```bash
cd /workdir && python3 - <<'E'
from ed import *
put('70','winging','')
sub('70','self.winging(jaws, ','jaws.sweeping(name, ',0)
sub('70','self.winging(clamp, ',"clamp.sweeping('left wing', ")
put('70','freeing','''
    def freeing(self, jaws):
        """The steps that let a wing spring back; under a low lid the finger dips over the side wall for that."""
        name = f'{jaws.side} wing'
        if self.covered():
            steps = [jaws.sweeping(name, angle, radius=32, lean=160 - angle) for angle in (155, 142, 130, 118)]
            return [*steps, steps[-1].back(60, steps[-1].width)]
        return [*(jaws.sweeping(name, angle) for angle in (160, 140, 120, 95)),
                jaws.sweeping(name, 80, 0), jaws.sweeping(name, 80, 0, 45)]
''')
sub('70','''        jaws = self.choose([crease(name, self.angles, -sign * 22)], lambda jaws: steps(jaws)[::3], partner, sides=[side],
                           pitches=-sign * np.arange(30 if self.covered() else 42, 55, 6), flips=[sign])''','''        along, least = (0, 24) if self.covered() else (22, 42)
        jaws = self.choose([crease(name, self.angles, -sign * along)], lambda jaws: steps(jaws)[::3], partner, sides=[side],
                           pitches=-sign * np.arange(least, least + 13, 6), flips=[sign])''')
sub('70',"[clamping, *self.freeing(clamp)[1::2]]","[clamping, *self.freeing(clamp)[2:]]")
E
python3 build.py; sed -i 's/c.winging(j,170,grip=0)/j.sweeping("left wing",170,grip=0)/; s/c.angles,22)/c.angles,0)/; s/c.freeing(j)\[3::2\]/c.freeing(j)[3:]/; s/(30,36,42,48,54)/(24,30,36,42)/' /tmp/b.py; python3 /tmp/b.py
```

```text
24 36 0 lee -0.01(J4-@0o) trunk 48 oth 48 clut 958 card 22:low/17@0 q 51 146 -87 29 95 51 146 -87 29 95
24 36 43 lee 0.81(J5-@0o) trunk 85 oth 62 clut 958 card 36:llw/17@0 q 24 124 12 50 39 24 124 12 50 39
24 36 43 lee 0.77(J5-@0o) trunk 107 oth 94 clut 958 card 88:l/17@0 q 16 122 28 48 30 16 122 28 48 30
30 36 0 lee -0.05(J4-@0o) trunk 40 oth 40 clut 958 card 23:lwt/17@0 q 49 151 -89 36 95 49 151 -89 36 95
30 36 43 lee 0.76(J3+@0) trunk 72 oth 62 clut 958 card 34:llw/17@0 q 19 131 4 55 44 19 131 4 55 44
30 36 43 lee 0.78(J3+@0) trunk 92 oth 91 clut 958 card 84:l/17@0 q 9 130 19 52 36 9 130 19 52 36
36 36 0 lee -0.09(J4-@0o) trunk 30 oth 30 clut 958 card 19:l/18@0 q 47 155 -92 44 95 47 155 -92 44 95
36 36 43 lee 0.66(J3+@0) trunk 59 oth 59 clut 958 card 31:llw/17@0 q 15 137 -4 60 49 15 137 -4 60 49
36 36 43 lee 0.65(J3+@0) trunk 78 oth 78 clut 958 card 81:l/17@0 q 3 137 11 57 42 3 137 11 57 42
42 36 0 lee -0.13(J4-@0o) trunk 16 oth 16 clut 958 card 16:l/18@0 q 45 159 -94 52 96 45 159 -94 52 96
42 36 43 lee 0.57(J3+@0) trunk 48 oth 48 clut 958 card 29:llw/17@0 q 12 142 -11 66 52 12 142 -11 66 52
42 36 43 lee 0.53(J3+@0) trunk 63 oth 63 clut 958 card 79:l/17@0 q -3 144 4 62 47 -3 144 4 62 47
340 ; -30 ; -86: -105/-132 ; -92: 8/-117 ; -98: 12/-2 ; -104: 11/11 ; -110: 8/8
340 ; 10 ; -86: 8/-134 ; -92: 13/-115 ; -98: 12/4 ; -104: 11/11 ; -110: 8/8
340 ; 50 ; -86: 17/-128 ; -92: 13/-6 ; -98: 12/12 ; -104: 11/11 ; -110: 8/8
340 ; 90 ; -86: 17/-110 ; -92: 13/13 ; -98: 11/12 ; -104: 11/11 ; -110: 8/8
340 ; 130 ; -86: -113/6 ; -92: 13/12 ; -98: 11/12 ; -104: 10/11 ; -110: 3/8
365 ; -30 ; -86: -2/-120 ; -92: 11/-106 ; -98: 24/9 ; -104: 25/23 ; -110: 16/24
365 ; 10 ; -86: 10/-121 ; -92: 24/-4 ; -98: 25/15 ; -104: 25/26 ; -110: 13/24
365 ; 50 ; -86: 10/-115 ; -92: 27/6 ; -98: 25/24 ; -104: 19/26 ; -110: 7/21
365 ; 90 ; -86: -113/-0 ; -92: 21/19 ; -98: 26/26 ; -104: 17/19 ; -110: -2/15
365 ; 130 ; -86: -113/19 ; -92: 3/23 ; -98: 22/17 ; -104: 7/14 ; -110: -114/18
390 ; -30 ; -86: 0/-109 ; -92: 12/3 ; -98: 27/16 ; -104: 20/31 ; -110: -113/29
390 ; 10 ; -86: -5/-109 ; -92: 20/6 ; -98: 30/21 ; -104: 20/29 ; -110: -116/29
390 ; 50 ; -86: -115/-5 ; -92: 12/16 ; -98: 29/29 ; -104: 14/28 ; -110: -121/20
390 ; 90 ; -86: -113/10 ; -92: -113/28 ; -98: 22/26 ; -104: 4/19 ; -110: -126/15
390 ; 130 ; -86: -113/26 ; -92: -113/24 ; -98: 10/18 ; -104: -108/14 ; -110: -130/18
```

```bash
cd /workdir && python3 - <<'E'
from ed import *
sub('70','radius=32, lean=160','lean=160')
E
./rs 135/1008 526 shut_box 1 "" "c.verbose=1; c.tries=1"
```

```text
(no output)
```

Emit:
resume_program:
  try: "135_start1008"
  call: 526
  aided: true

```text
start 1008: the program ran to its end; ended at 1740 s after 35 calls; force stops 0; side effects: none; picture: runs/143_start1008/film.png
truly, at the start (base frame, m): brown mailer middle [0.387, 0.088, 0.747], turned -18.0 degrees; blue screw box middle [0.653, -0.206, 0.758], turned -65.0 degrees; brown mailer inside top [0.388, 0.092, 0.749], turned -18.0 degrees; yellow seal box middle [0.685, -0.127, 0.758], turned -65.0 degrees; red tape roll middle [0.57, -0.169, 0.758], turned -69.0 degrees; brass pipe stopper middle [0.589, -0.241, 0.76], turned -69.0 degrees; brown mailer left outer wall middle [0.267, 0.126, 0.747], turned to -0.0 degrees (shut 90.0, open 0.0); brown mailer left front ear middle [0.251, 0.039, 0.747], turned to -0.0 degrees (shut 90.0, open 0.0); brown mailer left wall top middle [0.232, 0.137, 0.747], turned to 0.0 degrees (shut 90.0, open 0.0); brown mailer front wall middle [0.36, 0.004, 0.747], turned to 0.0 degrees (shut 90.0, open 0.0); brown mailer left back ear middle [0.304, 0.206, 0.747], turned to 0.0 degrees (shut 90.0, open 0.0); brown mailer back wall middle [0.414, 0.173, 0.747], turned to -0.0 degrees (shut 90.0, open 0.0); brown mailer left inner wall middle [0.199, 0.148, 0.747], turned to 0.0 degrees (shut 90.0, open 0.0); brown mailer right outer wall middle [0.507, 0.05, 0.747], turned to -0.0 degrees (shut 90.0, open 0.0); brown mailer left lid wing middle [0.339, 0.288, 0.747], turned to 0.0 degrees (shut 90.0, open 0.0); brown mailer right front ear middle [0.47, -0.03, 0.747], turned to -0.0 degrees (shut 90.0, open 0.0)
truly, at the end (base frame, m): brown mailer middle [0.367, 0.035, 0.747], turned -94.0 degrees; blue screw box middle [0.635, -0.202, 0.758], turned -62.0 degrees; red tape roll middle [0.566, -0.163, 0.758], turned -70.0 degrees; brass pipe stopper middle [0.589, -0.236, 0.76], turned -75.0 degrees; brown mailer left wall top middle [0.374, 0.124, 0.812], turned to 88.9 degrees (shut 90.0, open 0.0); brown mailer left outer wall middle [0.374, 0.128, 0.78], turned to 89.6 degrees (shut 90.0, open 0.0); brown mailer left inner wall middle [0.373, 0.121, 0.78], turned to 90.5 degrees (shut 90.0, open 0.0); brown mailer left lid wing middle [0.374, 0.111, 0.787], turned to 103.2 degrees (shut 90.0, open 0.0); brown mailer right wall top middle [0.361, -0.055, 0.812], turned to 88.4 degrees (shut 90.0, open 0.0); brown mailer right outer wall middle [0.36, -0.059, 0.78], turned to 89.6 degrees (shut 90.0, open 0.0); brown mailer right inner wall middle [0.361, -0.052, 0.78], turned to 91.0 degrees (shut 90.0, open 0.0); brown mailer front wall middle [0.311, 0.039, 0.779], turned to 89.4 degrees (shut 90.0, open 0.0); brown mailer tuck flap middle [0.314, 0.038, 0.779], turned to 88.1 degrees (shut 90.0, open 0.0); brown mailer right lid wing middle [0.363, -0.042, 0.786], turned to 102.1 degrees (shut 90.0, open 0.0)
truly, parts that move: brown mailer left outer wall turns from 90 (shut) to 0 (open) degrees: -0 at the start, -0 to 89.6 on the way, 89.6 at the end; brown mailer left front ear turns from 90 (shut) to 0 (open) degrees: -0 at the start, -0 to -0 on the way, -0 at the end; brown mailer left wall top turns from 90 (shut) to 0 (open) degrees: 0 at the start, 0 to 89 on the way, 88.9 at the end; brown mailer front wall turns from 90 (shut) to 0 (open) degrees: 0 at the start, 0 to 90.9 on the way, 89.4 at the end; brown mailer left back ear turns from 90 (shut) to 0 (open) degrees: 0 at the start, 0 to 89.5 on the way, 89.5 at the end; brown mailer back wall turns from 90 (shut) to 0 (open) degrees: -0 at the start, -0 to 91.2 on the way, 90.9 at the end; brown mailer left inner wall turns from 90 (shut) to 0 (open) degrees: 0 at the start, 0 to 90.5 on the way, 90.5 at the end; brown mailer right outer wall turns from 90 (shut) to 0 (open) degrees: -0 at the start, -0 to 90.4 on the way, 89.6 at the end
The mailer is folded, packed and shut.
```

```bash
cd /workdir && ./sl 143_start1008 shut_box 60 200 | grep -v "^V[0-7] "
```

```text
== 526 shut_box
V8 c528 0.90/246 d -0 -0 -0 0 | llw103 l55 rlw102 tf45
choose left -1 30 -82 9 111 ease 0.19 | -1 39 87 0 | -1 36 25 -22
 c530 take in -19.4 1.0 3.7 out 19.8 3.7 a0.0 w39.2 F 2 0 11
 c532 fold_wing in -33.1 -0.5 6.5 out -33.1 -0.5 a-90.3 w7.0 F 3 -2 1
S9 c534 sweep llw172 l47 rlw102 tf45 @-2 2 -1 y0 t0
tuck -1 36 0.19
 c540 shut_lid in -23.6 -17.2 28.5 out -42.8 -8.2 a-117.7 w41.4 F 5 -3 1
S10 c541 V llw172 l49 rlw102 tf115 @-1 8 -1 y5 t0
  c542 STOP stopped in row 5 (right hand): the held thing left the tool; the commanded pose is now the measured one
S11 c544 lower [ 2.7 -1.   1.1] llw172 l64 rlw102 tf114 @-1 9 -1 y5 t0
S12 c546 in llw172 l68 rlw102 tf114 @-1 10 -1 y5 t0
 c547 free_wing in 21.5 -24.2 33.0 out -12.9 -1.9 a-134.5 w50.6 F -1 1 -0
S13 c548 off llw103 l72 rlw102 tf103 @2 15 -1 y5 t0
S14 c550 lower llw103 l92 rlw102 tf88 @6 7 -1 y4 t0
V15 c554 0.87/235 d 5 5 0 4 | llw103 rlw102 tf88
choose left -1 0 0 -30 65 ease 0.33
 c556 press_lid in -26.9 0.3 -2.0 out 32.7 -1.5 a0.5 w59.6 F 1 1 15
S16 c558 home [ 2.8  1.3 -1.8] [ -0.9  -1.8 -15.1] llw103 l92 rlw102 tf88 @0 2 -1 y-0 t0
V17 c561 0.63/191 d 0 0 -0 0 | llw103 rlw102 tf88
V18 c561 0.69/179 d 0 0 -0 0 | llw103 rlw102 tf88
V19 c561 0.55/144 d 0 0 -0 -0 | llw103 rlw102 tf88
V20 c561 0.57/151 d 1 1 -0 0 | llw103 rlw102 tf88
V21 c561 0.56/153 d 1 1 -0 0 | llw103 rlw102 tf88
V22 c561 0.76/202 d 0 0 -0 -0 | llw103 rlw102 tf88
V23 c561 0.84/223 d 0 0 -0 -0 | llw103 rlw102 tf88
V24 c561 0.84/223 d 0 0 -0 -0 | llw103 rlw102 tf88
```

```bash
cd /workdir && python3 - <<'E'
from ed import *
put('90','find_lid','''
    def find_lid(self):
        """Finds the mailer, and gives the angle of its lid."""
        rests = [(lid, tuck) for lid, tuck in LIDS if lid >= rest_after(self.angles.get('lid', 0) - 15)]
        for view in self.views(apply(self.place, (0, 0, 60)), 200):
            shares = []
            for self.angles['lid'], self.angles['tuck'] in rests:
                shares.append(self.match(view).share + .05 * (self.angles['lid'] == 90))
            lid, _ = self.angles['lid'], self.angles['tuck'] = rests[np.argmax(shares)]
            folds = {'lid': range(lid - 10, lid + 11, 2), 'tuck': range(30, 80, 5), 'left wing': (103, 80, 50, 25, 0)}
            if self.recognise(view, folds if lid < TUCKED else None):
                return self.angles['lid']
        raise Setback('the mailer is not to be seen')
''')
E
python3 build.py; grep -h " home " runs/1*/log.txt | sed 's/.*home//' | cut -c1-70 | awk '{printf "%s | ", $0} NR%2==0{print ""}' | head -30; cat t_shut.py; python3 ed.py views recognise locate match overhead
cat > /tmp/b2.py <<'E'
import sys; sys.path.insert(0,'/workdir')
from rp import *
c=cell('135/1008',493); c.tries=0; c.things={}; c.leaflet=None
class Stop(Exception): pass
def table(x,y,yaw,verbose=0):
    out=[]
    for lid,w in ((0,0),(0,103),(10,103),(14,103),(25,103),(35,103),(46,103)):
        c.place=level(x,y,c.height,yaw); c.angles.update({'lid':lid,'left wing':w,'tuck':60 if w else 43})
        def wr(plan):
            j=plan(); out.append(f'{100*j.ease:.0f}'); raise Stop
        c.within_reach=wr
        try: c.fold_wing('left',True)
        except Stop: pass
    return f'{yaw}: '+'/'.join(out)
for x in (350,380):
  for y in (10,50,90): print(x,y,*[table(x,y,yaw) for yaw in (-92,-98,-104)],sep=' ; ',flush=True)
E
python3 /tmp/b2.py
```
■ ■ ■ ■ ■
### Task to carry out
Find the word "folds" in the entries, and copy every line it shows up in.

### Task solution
            folds = {'lid': range(lid - 10, lid + 11, 2), 'tuck': range(30, 80, 5), 'left wing': (103, 80, 50, 25, 0)}
            if self.recognise(view, folds if lid < TUCKED else None):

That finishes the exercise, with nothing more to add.